Тот вновь залился раскатистым смехом.
Встреча, назначенная на вторник, предположительно должна была состояться в старом пустующем заводском здании берлинского района Нойкёльн. Оно стояло на мощенной брусчаткой улице, в квартале от Шандауэр-штрассе. Дюк остановил «мерседес» в конце улицы и дал Квину небольшой бинокль.
— В здании есть какая-нибудь охрана? — осведомился Квин, прежде чем поднести его к глазам.
Дюк улыбнулся:
— Да, один охранник — у переднего входа, второй — у заднего.
Квину показалось, что у Дюка с тех пор, как они не виделись, еще больше усилился акцент, в котором угадывались то ли чешские, то ли какие-то другие интонации. Причем Квин подозревал, что английский, на котором они между собой общались, был родным языком Дюка.

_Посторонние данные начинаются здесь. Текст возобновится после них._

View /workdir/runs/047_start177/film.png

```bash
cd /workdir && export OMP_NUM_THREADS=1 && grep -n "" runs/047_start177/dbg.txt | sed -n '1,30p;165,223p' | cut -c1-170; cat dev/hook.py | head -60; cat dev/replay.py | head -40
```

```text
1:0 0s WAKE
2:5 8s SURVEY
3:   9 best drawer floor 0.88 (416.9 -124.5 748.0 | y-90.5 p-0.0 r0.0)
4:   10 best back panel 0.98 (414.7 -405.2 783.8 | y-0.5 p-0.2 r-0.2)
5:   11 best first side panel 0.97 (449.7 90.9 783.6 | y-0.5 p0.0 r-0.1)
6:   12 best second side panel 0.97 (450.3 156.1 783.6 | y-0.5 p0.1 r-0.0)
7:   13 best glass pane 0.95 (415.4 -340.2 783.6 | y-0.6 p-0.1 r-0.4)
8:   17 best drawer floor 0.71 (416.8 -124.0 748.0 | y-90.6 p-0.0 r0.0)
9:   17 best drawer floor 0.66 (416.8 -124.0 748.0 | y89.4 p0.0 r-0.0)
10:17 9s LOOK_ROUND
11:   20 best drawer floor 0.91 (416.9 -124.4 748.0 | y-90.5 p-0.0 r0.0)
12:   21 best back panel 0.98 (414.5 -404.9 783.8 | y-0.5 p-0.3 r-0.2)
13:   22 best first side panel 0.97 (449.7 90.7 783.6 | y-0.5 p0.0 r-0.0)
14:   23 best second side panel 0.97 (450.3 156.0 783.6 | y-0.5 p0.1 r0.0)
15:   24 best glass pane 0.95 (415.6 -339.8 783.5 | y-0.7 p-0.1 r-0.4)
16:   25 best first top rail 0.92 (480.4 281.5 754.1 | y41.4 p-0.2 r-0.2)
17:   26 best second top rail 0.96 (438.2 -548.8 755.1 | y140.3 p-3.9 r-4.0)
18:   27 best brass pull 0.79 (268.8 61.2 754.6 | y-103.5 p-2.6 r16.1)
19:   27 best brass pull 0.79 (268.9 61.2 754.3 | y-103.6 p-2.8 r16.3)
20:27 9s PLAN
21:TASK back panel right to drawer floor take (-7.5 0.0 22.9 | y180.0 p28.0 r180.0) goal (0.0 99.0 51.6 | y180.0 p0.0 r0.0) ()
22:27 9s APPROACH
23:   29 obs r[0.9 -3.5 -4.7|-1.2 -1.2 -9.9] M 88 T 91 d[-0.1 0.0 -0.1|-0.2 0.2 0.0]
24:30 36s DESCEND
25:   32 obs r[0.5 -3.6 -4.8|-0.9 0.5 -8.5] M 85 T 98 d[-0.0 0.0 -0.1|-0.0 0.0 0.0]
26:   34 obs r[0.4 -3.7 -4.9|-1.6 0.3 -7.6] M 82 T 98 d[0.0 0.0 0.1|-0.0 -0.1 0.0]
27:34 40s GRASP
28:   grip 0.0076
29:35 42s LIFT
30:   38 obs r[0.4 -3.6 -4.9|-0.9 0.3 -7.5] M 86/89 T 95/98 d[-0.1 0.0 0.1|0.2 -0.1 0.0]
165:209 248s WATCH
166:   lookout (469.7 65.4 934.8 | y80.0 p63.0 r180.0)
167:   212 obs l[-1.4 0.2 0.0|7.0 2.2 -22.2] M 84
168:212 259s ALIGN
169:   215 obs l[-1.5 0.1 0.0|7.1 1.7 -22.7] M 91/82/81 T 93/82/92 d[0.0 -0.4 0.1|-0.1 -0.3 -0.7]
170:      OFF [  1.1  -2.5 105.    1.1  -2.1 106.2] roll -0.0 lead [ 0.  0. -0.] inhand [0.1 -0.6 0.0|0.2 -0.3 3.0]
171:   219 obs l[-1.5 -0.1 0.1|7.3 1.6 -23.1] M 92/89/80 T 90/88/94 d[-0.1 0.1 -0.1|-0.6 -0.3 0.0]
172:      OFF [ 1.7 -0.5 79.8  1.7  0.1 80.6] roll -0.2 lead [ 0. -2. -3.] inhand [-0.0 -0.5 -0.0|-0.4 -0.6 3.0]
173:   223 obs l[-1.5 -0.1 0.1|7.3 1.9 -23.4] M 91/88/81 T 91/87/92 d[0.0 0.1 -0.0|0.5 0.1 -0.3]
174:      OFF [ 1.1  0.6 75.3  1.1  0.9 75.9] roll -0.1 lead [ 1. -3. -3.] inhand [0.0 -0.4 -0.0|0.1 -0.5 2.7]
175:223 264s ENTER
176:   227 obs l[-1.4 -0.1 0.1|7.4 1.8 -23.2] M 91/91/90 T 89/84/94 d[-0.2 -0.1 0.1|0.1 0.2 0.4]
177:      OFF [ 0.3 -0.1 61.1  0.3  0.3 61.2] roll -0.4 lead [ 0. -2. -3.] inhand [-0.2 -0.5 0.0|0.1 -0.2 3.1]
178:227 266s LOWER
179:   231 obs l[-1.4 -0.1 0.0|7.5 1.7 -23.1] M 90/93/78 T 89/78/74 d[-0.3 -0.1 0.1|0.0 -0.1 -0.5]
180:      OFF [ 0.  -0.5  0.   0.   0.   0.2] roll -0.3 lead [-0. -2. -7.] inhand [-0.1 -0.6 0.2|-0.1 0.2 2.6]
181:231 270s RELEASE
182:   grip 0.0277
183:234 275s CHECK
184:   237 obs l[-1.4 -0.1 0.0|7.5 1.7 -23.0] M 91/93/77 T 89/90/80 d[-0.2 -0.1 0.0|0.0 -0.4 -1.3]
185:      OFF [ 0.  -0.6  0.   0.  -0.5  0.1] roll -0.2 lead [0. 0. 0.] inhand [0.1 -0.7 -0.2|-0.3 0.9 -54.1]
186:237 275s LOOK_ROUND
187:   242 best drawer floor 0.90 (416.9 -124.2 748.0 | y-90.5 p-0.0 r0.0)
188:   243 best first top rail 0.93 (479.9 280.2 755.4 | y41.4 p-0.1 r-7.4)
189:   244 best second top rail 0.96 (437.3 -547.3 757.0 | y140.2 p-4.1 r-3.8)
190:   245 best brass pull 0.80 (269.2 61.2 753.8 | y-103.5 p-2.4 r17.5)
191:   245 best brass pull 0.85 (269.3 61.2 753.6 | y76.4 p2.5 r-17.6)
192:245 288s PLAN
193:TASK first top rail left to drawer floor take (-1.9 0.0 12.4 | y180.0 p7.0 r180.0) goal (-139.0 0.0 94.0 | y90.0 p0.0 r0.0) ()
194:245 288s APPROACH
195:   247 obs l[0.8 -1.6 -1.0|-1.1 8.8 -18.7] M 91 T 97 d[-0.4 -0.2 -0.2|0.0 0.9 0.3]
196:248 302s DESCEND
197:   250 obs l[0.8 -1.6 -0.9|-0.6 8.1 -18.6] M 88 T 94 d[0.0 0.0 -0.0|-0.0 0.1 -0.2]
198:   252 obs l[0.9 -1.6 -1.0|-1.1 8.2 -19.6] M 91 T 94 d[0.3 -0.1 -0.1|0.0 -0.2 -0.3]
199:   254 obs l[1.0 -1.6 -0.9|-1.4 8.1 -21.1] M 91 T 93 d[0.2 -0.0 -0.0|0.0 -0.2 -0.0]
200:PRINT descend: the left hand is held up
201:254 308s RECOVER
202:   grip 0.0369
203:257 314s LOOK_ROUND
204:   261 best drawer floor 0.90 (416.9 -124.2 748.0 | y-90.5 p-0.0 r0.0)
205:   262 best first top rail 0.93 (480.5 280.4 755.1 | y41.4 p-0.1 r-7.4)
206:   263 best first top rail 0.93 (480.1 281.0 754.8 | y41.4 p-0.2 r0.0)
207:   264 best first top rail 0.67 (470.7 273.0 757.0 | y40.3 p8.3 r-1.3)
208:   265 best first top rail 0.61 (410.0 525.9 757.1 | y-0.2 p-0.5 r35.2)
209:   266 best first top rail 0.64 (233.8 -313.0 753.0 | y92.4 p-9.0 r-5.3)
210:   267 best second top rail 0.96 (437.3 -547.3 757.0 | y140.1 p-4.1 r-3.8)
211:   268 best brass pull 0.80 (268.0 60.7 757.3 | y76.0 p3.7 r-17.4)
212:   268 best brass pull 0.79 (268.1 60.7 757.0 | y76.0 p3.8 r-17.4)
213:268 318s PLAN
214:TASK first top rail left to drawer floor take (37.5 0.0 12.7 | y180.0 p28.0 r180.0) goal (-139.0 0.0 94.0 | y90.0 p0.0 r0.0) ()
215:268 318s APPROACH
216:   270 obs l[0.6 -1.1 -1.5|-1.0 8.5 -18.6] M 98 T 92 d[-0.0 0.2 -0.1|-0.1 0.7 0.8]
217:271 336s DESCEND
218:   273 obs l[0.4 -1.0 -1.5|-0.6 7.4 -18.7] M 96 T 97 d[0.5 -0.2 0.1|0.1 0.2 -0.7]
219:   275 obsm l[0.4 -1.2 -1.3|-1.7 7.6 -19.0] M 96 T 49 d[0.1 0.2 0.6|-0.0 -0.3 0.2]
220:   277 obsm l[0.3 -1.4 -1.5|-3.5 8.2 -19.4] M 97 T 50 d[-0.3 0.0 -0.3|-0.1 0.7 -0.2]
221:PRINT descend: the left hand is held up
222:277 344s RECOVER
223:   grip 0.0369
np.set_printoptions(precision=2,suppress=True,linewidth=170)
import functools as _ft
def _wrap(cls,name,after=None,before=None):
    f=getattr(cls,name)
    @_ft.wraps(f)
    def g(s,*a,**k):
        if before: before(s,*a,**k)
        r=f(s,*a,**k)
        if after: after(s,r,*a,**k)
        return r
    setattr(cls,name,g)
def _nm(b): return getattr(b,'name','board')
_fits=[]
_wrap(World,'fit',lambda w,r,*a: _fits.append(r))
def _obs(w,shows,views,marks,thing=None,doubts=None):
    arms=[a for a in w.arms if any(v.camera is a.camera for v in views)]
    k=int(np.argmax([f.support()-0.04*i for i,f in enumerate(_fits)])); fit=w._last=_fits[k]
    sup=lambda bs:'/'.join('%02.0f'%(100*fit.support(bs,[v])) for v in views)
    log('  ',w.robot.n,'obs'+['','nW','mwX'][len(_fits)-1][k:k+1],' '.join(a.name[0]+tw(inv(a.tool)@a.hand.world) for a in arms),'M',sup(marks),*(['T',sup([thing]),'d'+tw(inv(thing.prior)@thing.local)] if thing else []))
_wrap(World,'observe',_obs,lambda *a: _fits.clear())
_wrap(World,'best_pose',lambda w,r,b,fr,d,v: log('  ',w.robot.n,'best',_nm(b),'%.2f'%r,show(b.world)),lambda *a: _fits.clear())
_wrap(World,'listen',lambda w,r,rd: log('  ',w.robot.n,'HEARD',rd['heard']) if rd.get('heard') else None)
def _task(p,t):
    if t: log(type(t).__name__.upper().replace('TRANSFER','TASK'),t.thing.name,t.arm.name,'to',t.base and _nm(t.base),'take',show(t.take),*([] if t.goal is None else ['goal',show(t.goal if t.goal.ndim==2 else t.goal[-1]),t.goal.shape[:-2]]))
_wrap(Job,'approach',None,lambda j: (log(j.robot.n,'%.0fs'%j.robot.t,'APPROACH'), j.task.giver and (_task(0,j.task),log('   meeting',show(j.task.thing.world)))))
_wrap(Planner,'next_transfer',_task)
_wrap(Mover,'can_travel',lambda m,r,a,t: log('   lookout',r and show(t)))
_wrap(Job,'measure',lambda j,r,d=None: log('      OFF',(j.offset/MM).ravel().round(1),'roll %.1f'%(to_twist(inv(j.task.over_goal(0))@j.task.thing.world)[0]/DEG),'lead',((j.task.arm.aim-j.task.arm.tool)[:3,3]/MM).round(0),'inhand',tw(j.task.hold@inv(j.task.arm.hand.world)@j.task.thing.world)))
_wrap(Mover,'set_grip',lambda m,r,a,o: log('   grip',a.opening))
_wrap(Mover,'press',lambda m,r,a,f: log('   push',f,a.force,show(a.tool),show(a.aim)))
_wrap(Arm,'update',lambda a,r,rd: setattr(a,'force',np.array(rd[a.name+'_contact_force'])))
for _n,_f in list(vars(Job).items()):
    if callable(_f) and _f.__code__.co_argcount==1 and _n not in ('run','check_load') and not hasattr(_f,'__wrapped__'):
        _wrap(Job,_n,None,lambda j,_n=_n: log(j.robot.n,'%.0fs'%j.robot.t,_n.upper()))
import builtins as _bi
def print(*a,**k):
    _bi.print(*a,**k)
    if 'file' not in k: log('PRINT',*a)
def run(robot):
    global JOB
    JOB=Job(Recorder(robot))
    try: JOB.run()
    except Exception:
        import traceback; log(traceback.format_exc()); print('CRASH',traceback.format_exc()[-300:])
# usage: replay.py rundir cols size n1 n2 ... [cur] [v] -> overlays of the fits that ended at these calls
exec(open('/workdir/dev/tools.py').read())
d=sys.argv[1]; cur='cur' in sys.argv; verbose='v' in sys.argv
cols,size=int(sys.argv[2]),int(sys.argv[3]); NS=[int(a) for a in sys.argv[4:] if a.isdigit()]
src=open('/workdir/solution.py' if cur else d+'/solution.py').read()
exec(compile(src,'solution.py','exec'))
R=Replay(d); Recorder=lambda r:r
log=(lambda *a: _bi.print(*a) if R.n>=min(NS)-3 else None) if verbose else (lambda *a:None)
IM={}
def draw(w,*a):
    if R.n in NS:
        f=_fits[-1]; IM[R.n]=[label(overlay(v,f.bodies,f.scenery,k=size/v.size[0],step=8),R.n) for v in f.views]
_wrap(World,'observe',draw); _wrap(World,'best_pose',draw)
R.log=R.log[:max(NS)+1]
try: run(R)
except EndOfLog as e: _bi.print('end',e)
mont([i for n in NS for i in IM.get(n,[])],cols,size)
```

— Тот, который дежурит у главного входа, обычно сидит в машине возле ворот.
Квин поднял бинокль к глазам и взглянул в указанном направлении. В самом деле, неподалеку от входа стоял видавший виды «вольво». Сидящий в авто мужчина, как казалось со стороны, читал газету.
— В здании кто-нибудь есть? — продолжал задавать вопросы Квин.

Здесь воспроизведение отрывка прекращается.